September 24, 1893. Omaha Sunday Bee page 18.

Something About the Birds.

Broken Bow, Sept. 20. - To the Sporting Editor of The Bee: This is an unprecedented year for game fowl. Such an abundance of prairie chickens, grouse, quail, plover and snipe have never been seen since civilization set in in western Nebraska.

As has been the case for years as will be the case until the state adopts the game warden system, prairie chicken shooting commenced this summer by the middle of July, and about the 10th of September was practically ended. I venture to say that the daily shipment of game for August to points outside the state averaged 25,000 birds. There is still good shooting left on prairie chicken if one but knows where to go and the way to get at the birds when he arrives at his destination. A dog is not of much account now in hunting chickens unless he is a retriever and can be kept at heel. The chickens have all taken to the cornfields, though in districts where they have not been hunted some good shooting can be obtained on the stubble late in the evening and early in the morning. It is not such an easy trick to bring down a chicken now as it was two weeks ago either. The birds are strong, swift flyers and most of them being "bobs," or birds which are moulting and lack tail feathers, their peculiar wobbling flight embarrasses "ye callow sportsman" quite a good deal, resulting in more misses than hits and more cripples than clean kills. A crippled bird in a cornfield is about as hard to find as the proverbial needle in the haystack, too, and even the keenest nosed retriever may be excused from trailing one up over the dry, hard dirt of the plowed field. One wants to load hearty. No. 6 shot is none too large. A duck load is about the proper caper. Al Stuckey and I got eighty-two birds on the opening day and we didn't work very hard, either. "Humph, game hogs! What did they do with their birds!" Well, never you mind now. "Sour Grapes." You would have killed twice as many if you had been there and found 'em and your ammunition held out. And you would have sold all the birds you couldn't use to help pay expenses, too, just as we did.

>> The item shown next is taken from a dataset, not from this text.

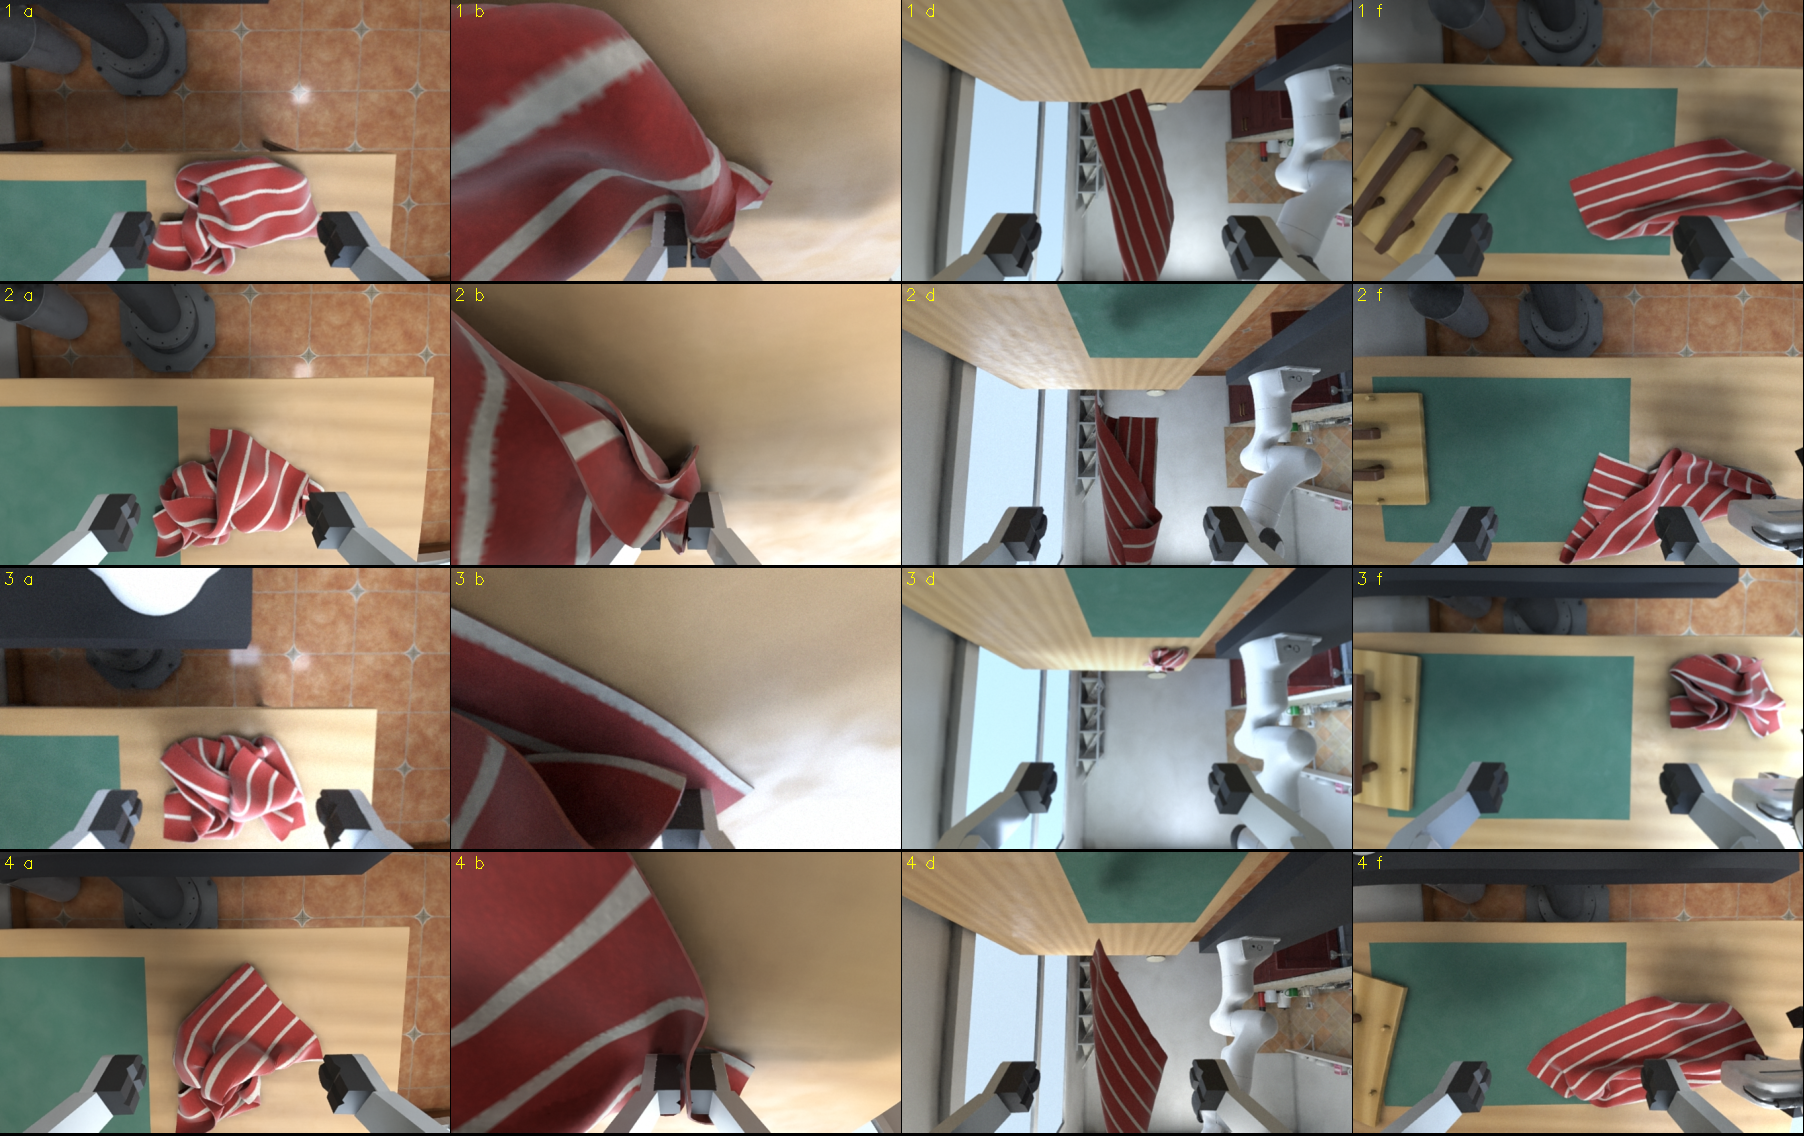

But speaking frankly it is altogether wrong for one man to shoot more birds than he can use, either himself or as gifts to his friends who can't go shooting. I know it and have always preached against it, and I don't do it often myself (because I don't get the chance once in six years).

Still, every season I see men slaughter ten times the game there is any need of, just because they get the chance, and at home these self-same fellows get up a howl every time they hear of a man shooting above the regulation dozen birds in a day. I do it myself; we all howl and at the same time say to ourselves, "Oh, Lord, how I wish I had been there."

As soon as Jack Frost gets a whack at the foliage the quail shooting will begin, and what a glorious old fall it is going to be!

The bevies are large and most of them are now well grown.

Every little plum thicket holds its quota. I am told that between Gothenburg and Callaway prairie chicken are so thick in the corn fields that the farmers hire boys to drive them out and that they are so glad to have hunters kill them off that they furnish board, team and driver to all who come. I can't vouch for the truth of this statement, but I do know that sixteen miles north of Gothenburg I shot fourteen chickens in half an hour last fall, and could have gone right on all day shooting sixteen to the half hour from all appearances, only, as I have before stated, I am no game hog and so I quit when I got enough. Cozad, Gothenburg, Brady Island or most any point between Lexington and North Platte will afford good chicken shooting for two or three weeks yet.

Mr. Charles T. Field and party of four will leave harbor, O., September 24 for a general hunt among the grouse, duck and geese of the sand hills of northwestern Nebraska. Their destination is Hyannis and they intend to spend three weeks shooting.

Mr. R.C. Baughman and two friends from Omaha opened the shooting season at Willow ranch on the South Loup river and went home with a total of 140 birds to their credit. Rain is badly need to lay the dust and freshen things p a bit for the dogs to do good work.

  • Hub.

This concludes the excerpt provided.